Calls for a general election, which would have been necessary if Prayuth had failed the confidence vote, now can be put off till 2023, when the constitution calls for them and may not happen if Prayuth can remain on top in the internal party struggle. Elections, since the junta took power, have been painfully complicated, with constitutional changes to engineer victory for the government that has little to do with a rational electoral process.
If indeed he remains on top, that doesn’t paint a very encouraging picture. Protesters, who have continued with small-scale demonstrations in student neighborhoods, often clashing with police, say they have little to lose. The October 31 demonstration in Bangkok centered on the repeal of Section 112 of the constitution, the so-called lèse-majesté law, which empowers any Thai citizen to lodge a complaint against his or her fellow countryman, with criminal penalties to follow. A 60-year-old former civil servant was sentenced to 42 years in prison in January for sharing a recording deemed to be critical of the king.
Despite the country’s position as an electronics and car manufacturing powerhouse, it faces intractable social problems that belie its benign image. According to the World Bank, the top 1 percent of the population holds an estimated 58 percent of the country's total wealth, one of the world’s highest levels of economic inequality.

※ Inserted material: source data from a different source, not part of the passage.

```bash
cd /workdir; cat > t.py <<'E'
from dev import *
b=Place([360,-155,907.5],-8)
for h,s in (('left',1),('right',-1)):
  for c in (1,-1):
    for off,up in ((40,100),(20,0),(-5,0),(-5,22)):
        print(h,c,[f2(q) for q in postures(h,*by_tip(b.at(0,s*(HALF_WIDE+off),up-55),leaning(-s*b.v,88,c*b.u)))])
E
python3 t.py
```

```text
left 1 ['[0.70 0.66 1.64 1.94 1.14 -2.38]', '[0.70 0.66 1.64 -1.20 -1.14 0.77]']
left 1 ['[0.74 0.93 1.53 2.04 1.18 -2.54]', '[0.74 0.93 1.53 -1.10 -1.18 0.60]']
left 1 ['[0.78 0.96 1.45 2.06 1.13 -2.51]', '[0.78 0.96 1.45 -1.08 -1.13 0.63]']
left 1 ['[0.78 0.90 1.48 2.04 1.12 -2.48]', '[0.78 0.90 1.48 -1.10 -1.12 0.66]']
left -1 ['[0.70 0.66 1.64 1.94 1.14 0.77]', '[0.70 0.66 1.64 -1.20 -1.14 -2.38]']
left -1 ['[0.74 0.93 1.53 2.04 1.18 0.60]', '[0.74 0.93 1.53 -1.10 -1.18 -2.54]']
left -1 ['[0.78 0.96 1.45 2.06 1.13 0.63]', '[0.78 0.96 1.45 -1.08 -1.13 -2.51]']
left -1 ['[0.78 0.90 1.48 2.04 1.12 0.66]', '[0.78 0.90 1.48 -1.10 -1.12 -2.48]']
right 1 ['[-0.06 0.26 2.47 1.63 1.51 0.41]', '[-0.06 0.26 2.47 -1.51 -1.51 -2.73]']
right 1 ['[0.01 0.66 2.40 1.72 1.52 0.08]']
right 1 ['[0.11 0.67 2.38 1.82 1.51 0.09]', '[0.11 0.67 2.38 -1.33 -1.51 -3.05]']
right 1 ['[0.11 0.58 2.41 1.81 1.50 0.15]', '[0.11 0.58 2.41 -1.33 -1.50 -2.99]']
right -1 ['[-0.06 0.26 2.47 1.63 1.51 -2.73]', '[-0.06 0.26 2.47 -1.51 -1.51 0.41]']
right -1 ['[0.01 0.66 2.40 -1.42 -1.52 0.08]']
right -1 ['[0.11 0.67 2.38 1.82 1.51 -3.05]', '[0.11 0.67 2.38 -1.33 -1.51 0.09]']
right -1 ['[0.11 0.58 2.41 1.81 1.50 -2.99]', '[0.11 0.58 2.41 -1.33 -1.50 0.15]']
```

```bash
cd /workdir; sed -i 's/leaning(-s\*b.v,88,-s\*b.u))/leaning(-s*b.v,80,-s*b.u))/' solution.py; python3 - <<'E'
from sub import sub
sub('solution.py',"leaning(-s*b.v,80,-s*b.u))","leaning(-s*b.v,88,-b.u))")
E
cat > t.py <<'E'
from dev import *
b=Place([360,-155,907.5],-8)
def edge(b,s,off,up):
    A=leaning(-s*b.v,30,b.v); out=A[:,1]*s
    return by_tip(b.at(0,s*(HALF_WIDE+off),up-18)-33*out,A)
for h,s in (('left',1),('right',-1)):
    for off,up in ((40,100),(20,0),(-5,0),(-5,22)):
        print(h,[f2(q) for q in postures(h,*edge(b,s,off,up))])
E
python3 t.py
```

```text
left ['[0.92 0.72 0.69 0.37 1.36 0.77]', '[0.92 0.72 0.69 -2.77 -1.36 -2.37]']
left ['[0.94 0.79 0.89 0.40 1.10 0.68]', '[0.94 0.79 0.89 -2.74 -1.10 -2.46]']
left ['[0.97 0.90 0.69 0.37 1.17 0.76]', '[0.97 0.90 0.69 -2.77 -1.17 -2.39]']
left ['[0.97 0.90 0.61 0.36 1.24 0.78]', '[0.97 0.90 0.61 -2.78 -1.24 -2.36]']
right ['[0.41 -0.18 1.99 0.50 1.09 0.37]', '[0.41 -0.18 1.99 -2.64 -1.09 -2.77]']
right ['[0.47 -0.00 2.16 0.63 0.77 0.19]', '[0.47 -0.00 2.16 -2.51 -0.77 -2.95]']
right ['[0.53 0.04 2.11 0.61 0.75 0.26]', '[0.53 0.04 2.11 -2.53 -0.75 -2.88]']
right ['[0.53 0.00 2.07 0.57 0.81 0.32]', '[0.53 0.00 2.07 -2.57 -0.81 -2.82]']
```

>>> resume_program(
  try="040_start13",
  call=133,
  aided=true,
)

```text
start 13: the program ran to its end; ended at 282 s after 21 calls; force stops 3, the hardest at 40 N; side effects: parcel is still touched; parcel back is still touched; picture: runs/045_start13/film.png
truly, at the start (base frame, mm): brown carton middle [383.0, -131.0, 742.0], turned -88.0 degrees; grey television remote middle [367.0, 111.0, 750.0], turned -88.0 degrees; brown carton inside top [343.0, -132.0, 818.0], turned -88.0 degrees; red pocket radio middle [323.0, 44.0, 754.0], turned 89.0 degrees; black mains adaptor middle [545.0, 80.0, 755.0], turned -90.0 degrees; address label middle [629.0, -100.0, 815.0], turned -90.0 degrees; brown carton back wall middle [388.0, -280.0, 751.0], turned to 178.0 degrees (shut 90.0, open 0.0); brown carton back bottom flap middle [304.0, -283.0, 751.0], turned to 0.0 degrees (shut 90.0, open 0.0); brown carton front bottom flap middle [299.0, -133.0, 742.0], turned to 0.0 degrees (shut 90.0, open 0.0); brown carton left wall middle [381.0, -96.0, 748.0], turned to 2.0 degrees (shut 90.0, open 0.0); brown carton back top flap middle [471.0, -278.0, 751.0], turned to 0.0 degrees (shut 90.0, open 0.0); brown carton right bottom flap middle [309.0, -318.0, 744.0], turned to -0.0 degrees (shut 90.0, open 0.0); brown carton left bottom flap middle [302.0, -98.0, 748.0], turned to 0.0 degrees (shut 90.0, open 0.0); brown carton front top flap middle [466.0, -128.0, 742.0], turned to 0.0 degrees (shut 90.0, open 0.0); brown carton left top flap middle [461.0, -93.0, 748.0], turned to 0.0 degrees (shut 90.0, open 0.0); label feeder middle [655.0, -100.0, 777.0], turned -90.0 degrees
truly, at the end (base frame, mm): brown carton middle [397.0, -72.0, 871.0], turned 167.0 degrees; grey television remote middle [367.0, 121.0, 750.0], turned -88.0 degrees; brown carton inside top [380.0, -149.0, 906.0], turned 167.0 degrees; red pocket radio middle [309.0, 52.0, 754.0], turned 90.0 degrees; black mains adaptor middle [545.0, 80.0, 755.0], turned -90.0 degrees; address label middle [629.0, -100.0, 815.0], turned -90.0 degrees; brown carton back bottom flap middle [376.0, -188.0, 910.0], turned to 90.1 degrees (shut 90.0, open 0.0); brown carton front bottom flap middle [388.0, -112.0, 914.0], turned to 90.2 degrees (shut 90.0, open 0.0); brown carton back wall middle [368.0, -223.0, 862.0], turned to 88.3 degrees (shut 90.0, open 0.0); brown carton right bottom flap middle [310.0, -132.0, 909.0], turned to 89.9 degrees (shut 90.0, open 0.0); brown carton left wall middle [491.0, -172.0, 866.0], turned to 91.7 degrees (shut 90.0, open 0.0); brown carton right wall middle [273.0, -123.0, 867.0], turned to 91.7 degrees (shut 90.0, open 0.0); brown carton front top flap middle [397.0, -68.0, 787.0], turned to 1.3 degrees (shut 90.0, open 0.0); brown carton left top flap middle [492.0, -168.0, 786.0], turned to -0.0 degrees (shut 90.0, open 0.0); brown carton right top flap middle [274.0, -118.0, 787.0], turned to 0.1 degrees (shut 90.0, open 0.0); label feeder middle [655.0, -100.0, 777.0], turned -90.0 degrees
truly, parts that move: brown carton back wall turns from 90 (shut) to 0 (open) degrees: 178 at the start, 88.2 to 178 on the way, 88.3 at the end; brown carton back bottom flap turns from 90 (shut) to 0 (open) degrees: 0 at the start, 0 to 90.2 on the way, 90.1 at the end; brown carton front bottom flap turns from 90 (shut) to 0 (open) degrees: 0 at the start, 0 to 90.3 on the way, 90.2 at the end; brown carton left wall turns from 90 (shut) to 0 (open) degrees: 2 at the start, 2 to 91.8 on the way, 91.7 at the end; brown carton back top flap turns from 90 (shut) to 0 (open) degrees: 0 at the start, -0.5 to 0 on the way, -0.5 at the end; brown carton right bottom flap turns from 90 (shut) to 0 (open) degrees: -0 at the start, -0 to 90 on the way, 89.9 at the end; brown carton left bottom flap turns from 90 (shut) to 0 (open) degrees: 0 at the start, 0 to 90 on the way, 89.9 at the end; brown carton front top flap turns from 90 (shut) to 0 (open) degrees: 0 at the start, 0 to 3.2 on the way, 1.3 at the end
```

“Sources of inequality are many, ranging from intergenerational inequality when rich-poor gaps transmit from generation to generation, disparities in education (both quality and completion rates), uneven access to skills needed to achieve higher incomes, unequal access to credit, and legal discrimination,” according to the bank’s report. “Inequality is also reflected in social exclusion of marginalized groups such as migrants, domestic workers, LGBTI, persons with disabilities and ethnic minority groups; and it is the source of many structural problems in Thai society including human trafficking, crime, corruption, and social and political instability.”
The previously elected Pheu Thai government set out to make dramatic changes in those problems with social programs that gave a political voice to the impoverished peoples of the northeast region of the country. Bangkok’s elites reacted viscerally to that idea, largely backing the military’s drive to put an end to the government. The military and their allies made use of the royalty, driving reverence of the previous king, the beloved Bhumibol Adulyadej, who was succeeded by his son Vajiralongkorn, who hardly deserves the same kind of veneration. But the military and Thailand appear stuck with him, the Bavarian resident that he is.